Le moyen manque en fait.
Quant aux deuxième, troisième et quatrième branches réunies :
Dans la deuxième branche, le moyen reproche au tribunal d’avoir omis de se prononcer sur la demande d’allocation de deux indemnités distinctes, l’une pour le passé, l’autre pour le futur. Dans la troisième branche, il fait grief au jugement de ne pas indiquer les raisons pour lesquelles le tribunal n’a pas admis la demande de distinction des dommages passé et futur, et de n’avoir pas constaté l’impossibilité d’évaluer séparément les deux dommages.
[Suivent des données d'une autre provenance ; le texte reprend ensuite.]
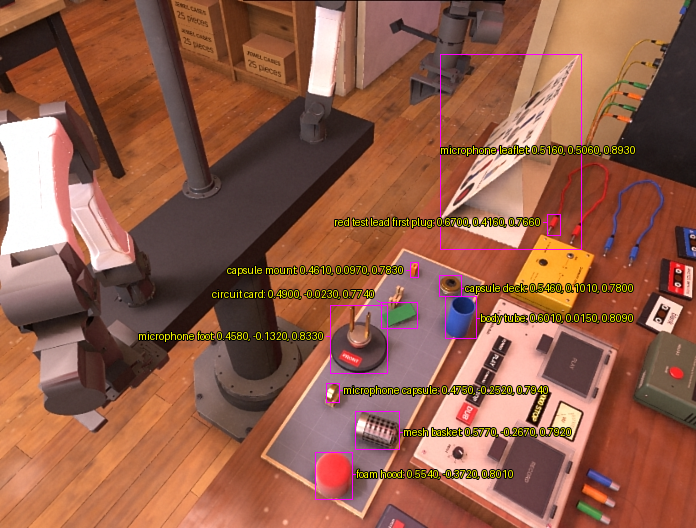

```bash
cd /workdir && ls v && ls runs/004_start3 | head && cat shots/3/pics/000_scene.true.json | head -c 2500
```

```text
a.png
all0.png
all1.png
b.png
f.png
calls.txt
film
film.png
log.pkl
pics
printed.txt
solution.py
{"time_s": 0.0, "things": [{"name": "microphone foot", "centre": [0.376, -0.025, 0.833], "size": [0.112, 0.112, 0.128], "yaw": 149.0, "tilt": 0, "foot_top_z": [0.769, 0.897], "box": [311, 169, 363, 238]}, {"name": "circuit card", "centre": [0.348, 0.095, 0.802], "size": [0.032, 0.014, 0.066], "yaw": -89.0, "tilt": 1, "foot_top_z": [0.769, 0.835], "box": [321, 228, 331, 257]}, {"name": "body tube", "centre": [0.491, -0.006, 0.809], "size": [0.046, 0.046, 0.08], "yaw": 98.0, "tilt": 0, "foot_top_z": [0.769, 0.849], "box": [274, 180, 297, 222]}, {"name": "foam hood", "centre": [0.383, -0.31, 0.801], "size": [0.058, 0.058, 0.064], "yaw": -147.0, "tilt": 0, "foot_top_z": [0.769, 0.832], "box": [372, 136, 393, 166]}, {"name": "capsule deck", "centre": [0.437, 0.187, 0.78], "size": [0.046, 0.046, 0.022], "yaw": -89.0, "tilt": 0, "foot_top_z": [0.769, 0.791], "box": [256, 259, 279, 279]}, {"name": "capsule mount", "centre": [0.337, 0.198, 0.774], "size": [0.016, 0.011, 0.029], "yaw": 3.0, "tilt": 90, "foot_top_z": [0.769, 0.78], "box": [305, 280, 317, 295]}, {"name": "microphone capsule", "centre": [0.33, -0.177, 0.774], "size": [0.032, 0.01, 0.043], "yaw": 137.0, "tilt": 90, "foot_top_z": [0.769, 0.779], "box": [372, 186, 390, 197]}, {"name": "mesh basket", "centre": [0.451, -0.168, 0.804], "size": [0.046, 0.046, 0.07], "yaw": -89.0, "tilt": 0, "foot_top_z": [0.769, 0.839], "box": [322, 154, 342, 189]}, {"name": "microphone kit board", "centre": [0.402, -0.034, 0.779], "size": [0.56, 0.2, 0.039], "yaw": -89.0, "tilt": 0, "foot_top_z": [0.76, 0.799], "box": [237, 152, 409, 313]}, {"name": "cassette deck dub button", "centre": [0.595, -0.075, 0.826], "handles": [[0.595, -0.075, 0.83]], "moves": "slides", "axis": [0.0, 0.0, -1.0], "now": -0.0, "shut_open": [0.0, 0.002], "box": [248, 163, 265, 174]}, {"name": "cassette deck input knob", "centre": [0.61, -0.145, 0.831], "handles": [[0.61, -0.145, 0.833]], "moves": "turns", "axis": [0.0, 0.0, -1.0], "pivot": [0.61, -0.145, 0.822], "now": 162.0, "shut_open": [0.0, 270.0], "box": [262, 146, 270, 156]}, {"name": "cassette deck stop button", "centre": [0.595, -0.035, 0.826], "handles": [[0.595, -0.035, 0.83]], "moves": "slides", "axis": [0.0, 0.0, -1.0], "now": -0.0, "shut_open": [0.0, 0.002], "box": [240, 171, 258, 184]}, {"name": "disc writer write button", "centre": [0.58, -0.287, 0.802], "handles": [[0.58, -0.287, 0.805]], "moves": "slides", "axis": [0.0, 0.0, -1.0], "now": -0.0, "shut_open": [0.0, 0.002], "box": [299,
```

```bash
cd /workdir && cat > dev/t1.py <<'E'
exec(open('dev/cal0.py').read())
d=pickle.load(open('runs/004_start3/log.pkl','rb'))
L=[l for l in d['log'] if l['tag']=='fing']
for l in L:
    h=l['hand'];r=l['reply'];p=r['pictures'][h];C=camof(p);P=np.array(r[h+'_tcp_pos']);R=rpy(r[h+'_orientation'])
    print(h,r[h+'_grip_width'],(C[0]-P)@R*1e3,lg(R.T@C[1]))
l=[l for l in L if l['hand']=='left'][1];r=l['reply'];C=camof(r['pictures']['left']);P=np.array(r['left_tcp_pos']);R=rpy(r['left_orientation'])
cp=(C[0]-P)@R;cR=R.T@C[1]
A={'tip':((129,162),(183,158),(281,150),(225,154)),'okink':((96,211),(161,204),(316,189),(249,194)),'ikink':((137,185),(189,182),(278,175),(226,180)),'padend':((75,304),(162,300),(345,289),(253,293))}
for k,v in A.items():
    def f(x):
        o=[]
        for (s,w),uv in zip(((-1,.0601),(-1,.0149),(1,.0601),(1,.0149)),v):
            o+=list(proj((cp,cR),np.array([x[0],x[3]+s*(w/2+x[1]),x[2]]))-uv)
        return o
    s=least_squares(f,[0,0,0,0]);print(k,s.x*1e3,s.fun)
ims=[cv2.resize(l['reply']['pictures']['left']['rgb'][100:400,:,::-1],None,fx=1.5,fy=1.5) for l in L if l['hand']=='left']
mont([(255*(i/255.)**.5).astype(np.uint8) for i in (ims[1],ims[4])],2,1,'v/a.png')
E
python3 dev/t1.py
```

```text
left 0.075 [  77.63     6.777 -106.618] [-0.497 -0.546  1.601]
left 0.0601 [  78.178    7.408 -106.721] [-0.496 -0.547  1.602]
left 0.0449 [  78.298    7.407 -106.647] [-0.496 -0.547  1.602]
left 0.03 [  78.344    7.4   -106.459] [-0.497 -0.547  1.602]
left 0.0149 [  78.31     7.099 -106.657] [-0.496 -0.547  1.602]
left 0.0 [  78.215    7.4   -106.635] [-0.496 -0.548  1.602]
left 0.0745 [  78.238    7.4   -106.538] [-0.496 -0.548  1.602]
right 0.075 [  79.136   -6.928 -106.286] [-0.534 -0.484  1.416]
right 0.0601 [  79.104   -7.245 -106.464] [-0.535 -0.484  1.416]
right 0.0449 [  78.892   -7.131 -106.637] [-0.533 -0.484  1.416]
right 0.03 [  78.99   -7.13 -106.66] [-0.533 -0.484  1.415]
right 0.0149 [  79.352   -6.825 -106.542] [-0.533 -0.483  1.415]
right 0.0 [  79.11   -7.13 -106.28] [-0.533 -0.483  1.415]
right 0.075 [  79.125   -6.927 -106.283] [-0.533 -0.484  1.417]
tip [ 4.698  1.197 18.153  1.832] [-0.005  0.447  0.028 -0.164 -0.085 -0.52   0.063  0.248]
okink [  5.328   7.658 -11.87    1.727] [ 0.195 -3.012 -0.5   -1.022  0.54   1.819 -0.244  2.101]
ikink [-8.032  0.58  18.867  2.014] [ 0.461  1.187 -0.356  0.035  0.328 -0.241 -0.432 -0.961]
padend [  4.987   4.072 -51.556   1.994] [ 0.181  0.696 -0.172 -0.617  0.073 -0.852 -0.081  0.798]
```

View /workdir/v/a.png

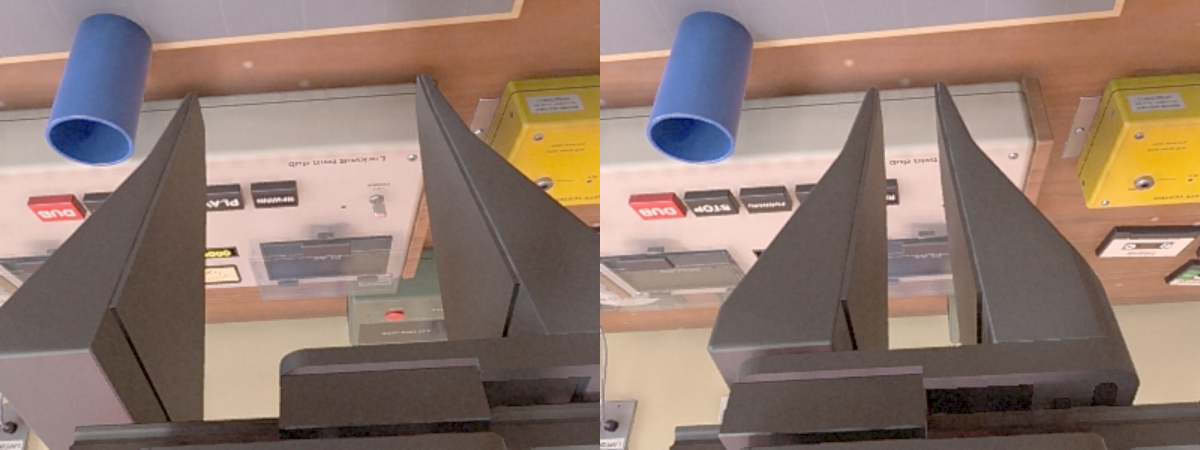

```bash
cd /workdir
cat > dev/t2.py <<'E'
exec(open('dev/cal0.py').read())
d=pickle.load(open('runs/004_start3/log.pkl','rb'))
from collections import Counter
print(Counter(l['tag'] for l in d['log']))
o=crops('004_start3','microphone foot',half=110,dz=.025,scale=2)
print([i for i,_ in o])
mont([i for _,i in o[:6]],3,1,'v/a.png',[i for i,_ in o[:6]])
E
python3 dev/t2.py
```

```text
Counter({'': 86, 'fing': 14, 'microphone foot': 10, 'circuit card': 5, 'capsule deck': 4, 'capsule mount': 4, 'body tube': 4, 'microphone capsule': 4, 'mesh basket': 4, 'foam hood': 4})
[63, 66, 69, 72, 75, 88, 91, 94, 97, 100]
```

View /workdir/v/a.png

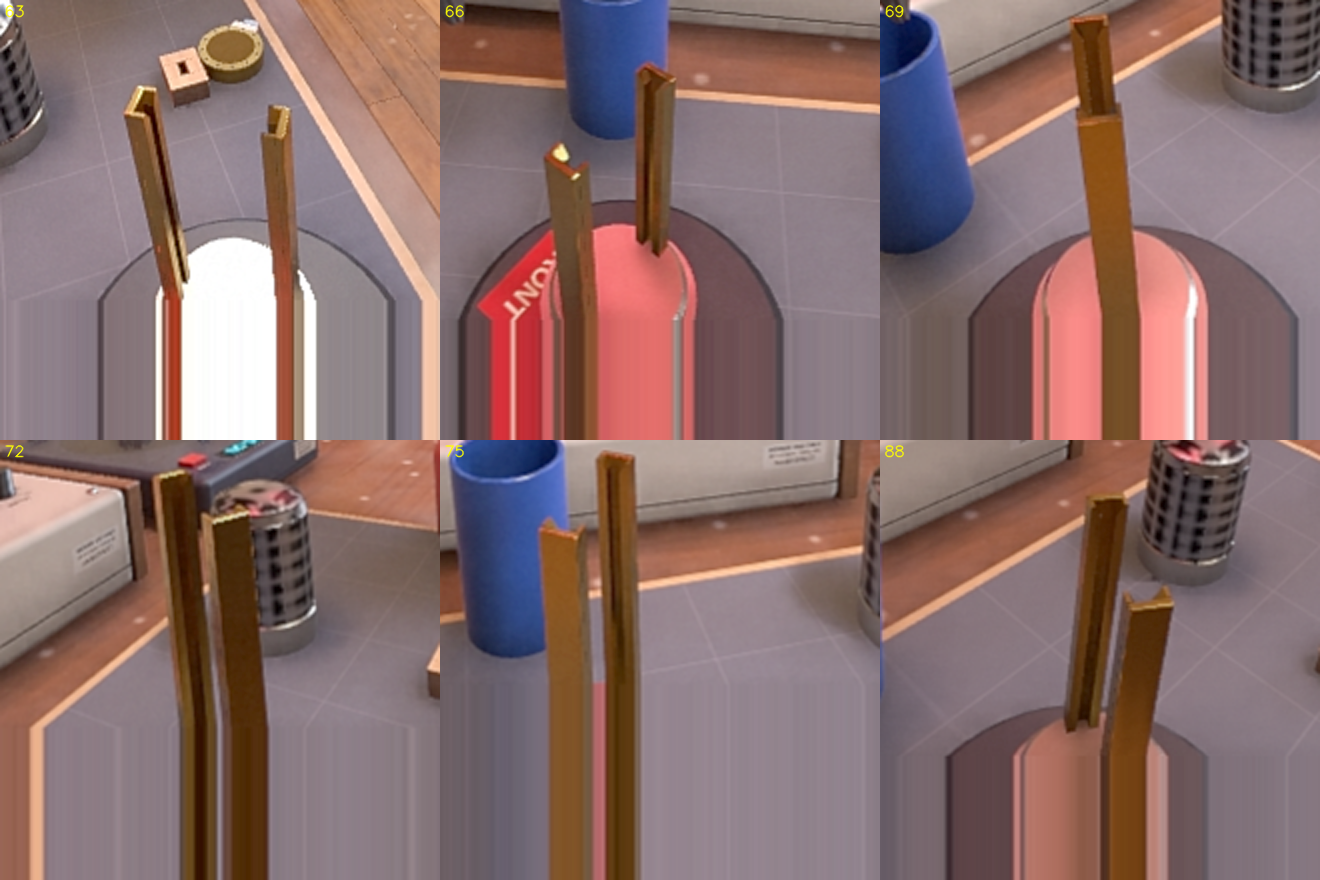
Dans la quatrième branche, il reproche au tribunal de ne pas avoir tenu compte de la distinction entre la période passée pour laquelle la situation familiale du demandeur était connue et la période future pour laquelle cette situation était inconnue, et de ne pas avoir tenu compte des éléments concrets de la situation familiale dans la période passée.
L’obligation de distinguer le préjudice déjà subi du préjudice futur, si la victime demande d’opérer une telle distinction, ne s’applique que lorsque le juge évalue le dommage par capitalisation, mais elle n’a pas de raison d’être en cas d’évaluation forfaitaire.
Reposant entièrement sur une autre prémisse juridique, le moyen manque en droit.
PAR CES MOTIFS,
LA COUR
Casse le jugement attaqué en tant qu’il statue sur le préjudice ménager temporaire ;
Rejette le pourvoi pour le surplus ;
Ordonne que mention du présent arrêt sera faite en marge du jugement partiellement cassé ;
Condamne le demandeur aux quatre cinquièmes des frais et réserve le surplus pour qu’il soit statué sur celui-ci par le juge de renvoi ;
Renvoie la cause, ainsi limitée, au tribunal correctionnel du Brabant wallon, siégeant en degré d’appel.
Lesdits frais taxés en totalité à la somme de cinq cent trois euros quarante-trois centimes dont deux cent vingt-quatre euros nonante centimes dus et deux cent septante-huit euros cinquante-trois centimes payés par ce demandeur.
Ainsi jugé par la Cour de cassation, deuxième chambre, à Bruxelles, où siégeaient Benoît Dejemeppe, président de section, Françoise Roggen, Tamara Konsek, Frédéric Lugentz et François Stévenart Meeûs, conseillers, et prononcé en audience publique du quatorze avril deux mille vingt et un par Benoît Dejemeppe, président de section, en présence de Damien Vandermeersch, avocat général, avec l’assistance de Tatiana Fenaux, greffier.